By Graham Young - posted Thursday, 15 April 1999

Opponents say that the Wayside Chapel Shooting Gallery experiment is merely unethical undemocratic attention seeking. Yet while it is undoubtedly an act of civil disobedience, civil disobedience can be integral to democracy.

We often think that democracy is something that only occurs via the ballot box. Nothing could be further from the truth. Our system abounds in complications and contradictions, which mean that the true will of the electorate is often impossible to discern. 5 times in the last 50 years the party that won federal government did so with less than 50% of the vote. Was this democratic? No-one knows because Federal Elections don't ask the electorate who it wants to see as the government, but rather, who it wants as their local member.

This is further complicated by questions as to whether people who are forced to vote, or to express a preference, are really exercising a full democratic right. Perhaps that exercise would be fuller if they had the whole range of options. In the Senate, where electors take more of a global view, all too often the real power is handed over to minorities and eccentrics like Harradine and Colston. And the mathematics which rule in the proportional system mean that increasing or decreasing quotas, or having even or odd numbers of positions elected, can dramatically affect the representation of minority and majority points of view. In any case the Senate is gerrymandered so as to give tiny Tasmania just as many representatives as New South Wales.


Welded on to this basic uncertainty as to the truly representative nature of the legislature is the precision with which law can actually be uttered, given the limits of language and circumstance. When the legislature makes a law, does it actually know what it is doing? Often not, even if it was capable of speaking with one voice, which it quite obviously is not. Bills are frequently amended, and sometime intention goes so badly astray that Parliaments are forced to legislate retrospectively to tidy the absurdities up.

So the task of interpreting the law falls to an outside and impartial observer - the courts - which in a broader sense is also part of the Government, although not the Executive. In this role, not only do the courts make law by interpreting legislation in ways that the legislature possibly did not mean, but the courts have a hallowed role, predating effective legislatures, in making laws themselves - the common law.

The police also play a role, as the judicature never gets to adjudicate if the offence is not brought to its attention in the first place. In most cases the police discretion is trivial in its effect, as it deals with individual cases and is often based on the availability of evidence and resources more than a judgement as to whether a law is broadly accepted.

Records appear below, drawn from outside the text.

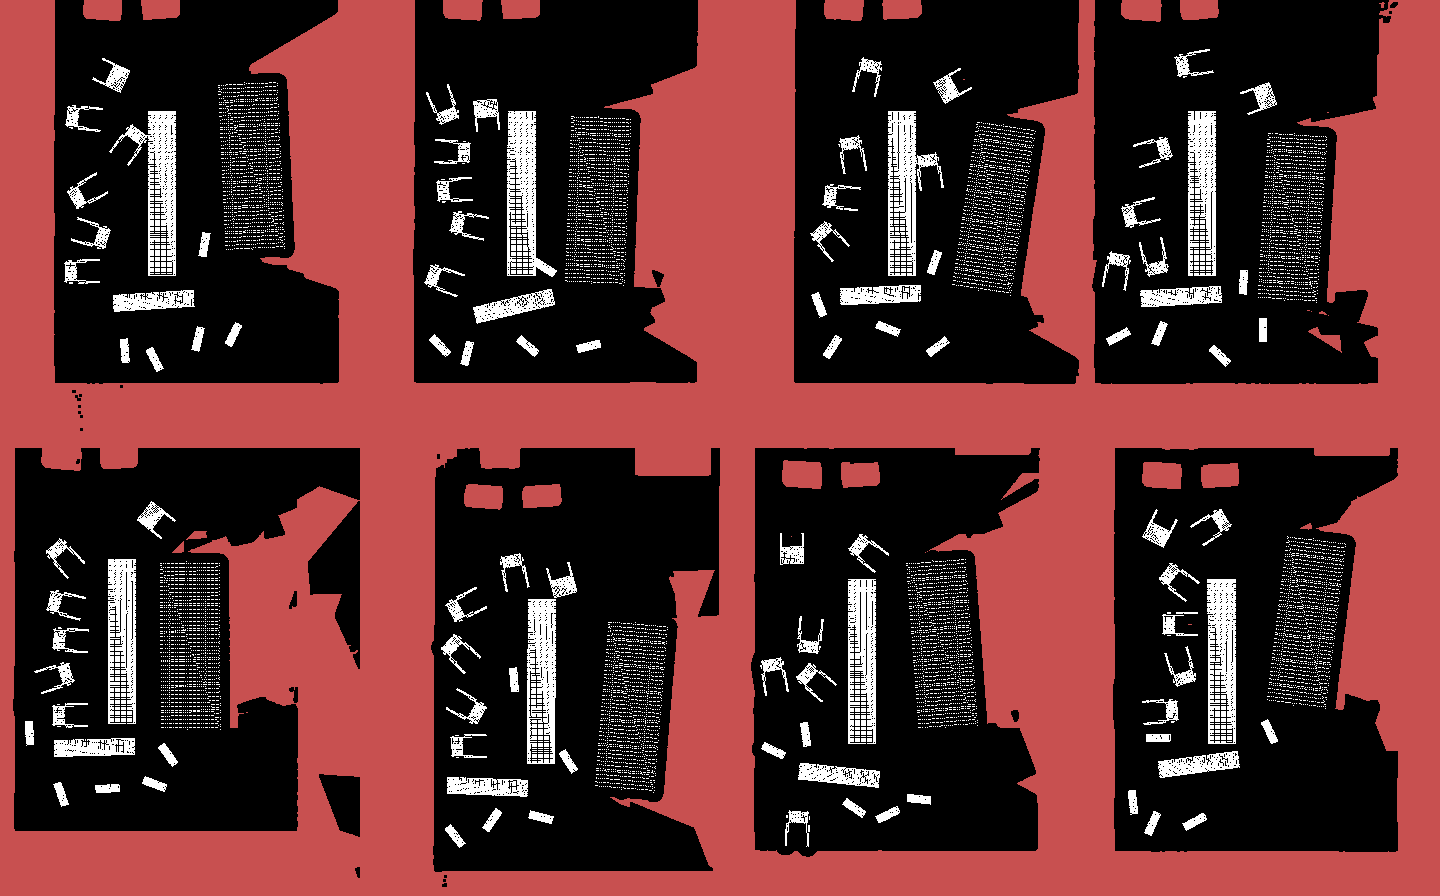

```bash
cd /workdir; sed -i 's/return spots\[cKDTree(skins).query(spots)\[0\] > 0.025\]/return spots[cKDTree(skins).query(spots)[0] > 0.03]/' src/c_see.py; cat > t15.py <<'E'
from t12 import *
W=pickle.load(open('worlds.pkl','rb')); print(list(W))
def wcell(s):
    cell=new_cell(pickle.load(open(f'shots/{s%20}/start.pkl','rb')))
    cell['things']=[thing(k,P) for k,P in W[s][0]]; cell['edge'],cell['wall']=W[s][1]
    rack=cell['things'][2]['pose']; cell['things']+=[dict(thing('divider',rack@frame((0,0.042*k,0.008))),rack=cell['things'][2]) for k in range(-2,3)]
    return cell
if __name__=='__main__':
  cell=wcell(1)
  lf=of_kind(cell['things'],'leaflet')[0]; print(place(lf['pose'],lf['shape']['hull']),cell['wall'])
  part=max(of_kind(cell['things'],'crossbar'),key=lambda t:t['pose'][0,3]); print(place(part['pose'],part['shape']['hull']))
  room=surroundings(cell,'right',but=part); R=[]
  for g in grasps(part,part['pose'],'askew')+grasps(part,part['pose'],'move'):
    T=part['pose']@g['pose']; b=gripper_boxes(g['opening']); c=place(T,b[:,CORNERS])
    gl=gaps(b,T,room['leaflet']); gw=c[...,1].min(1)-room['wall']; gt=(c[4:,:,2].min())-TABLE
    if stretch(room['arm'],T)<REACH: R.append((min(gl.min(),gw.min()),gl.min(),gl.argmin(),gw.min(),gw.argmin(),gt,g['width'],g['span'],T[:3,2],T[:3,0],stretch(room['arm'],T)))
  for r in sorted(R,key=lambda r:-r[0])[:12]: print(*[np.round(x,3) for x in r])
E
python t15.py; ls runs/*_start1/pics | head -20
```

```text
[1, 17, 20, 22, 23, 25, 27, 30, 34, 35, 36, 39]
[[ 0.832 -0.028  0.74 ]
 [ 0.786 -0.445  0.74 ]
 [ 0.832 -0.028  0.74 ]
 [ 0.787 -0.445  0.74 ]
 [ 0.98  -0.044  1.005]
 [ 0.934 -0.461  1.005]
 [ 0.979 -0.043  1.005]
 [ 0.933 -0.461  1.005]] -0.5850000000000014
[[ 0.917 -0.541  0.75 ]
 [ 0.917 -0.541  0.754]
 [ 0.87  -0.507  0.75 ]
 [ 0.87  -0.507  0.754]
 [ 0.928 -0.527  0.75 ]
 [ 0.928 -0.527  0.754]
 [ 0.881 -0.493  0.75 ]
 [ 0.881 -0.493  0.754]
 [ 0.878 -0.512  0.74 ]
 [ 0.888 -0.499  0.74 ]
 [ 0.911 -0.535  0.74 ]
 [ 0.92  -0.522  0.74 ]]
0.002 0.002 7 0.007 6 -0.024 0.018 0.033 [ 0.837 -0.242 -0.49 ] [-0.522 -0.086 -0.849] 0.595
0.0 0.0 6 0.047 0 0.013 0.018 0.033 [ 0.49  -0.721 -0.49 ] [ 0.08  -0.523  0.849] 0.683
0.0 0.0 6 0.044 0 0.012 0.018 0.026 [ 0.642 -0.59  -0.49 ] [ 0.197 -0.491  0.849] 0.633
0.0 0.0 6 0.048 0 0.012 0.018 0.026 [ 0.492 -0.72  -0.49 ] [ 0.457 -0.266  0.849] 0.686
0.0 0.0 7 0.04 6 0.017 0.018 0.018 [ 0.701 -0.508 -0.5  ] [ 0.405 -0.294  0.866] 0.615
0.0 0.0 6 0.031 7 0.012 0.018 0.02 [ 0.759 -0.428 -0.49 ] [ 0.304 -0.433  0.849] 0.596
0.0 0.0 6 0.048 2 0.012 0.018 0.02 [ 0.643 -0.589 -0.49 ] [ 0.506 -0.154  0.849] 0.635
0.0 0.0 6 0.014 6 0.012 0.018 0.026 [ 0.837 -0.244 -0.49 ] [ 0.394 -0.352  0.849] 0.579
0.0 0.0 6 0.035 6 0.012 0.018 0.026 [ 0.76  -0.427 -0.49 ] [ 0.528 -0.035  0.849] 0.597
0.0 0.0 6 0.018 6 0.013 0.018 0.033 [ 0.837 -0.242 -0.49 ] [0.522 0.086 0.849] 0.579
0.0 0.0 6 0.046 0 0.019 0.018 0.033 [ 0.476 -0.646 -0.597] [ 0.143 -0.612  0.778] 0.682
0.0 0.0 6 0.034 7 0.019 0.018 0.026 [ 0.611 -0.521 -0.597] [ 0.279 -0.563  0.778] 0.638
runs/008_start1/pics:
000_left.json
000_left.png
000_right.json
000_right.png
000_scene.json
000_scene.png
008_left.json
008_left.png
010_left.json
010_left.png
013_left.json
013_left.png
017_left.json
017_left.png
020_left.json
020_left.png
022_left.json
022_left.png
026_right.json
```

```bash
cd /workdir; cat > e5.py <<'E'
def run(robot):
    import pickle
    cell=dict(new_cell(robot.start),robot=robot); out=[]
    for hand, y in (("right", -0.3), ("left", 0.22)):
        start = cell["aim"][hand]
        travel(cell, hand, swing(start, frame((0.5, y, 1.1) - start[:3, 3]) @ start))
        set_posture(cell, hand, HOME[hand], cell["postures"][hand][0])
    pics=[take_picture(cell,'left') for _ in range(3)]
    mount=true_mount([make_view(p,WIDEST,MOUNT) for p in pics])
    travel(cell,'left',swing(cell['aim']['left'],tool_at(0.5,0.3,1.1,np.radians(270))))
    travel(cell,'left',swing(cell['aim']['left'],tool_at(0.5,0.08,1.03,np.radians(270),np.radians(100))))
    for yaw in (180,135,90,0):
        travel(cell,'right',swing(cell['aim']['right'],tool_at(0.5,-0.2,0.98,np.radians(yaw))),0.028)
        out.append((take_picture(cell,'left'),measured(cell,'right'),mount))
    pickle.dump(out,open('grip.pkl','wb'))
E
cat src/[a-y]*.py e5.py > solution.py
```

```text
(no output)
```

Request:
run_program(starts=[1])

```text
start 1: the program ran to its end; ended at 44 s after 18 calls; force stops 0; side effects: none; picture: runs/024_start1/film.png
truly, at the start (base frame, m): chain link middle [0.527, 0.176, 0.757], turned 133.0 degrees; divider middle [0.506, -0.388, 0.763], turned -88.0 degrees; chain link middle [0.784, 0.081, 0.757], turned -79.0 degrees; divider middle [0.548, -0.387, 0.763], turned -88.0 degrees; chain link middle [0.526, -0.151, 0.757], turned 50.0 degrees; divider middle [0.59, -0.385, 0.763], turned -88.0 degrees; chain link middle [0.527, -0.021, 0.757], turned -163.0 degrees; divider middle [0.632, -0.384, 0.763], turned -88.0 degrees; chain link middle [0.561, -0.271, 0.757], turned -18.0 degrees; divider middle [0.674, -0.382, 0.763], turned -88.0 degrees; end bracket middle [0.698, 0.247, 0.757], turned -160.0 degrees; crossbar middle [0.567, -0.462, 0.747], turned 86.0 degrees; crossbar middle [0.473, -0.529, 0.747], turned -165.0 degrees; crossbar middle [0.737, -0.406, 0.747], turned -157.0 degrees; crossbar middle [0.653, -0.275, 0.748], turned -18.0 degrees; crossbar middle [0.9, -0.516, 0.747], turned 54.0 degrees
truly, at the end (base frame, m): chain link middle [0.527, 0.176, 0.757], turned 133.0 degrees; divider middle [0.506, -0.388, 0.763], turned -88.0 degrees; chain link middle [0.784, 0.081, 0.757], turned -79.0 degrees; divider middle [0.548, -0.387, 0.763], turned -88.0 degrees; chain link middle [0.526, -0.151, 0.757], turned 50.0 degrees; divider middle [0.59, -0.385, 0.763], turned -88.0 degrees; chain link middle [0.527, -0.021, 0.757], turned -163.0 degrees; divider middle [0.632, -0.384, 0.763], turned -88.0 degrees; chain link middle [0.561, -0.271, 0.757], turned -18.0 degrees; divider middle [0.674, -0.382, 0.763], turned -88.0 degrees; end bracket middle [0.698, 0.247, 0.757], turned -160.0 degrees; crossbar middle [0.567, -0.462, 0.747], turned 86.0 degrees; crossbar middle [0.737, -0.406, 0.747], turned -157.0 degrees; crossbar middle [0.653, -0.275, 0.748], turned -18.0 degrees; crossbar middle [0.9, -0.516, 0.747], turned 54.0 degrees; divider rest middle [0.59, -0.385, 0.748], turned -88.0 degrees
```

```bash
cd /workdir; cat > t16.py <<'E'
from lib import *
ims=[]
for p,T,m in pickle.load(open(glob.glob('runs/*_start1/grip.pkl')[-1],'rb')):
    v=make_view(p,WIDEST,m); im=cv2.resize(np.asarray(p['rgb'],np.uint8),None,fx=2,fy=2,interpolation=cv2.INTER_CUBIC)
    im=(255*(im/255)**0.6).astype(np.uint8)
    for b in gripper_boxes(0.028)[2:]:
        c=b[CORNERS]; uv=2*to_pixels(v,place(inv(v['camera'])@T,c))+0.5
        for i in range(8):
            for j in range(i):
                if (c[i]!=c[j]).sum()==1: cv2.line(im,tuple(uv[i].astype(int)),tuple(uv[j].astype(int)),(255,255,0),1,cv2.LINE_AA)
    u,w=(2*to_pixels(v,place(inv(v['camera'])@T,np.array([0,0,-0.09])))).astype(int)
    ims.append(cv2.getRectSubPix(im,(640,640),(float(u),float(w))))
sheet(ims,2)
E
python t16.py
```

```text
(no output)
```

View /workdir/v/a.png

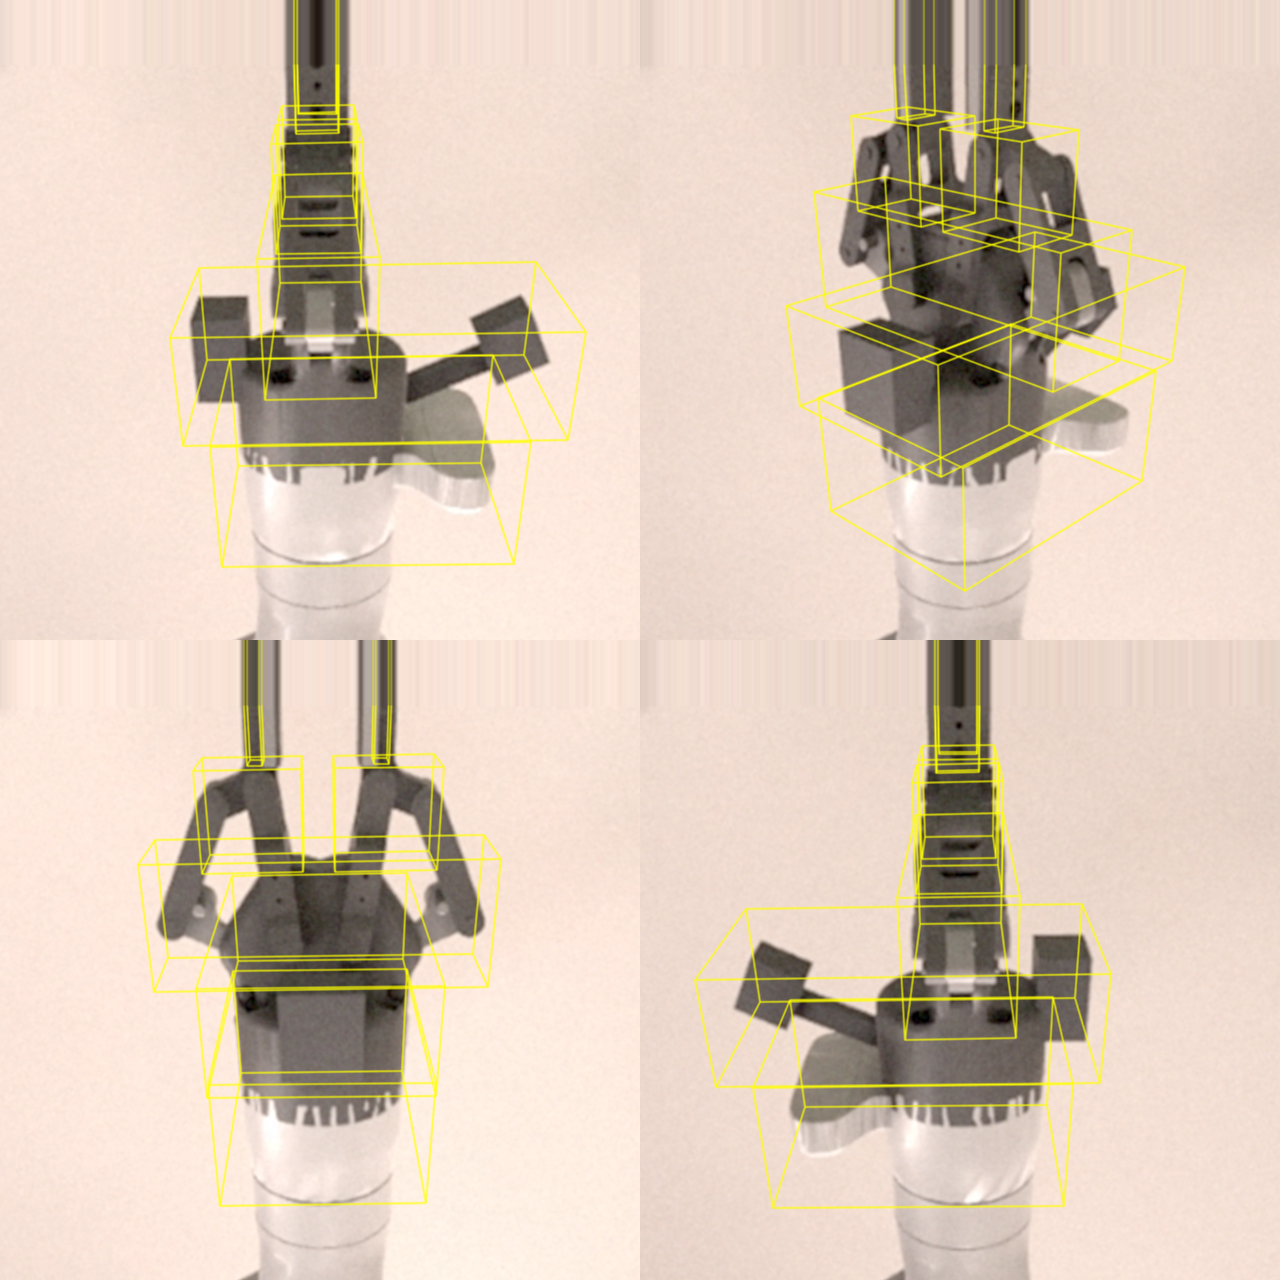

But there are occasions where the effect is more than trivial. Enforcement of abortion law is one where lack of police action has effectively led to abortion on demand. Shooting rooms may be another. And if no-one is prepared to enforce the law, then it might as well be said not to exist, for it is of exactly the same effect as if it did not exist.

Now one school of thought would say that the police should be forced to act, otherwise the law will be held in contempt and open to special pleadings at the level of enforcement, putting police into an invidious and untenable position. This ignores a number of things, not the least the essentially contingent nature of our democratic institutions. They exist not so much as to allow for the perfect exercise of community power, but rather to legitimise the necessarily imperfect exercise of power by government. We accept this system because at least it gives us say in who makes the decisions. But there are situations where the decisions are so far out of whack with the prevailing community belief that they need to be brought back into line.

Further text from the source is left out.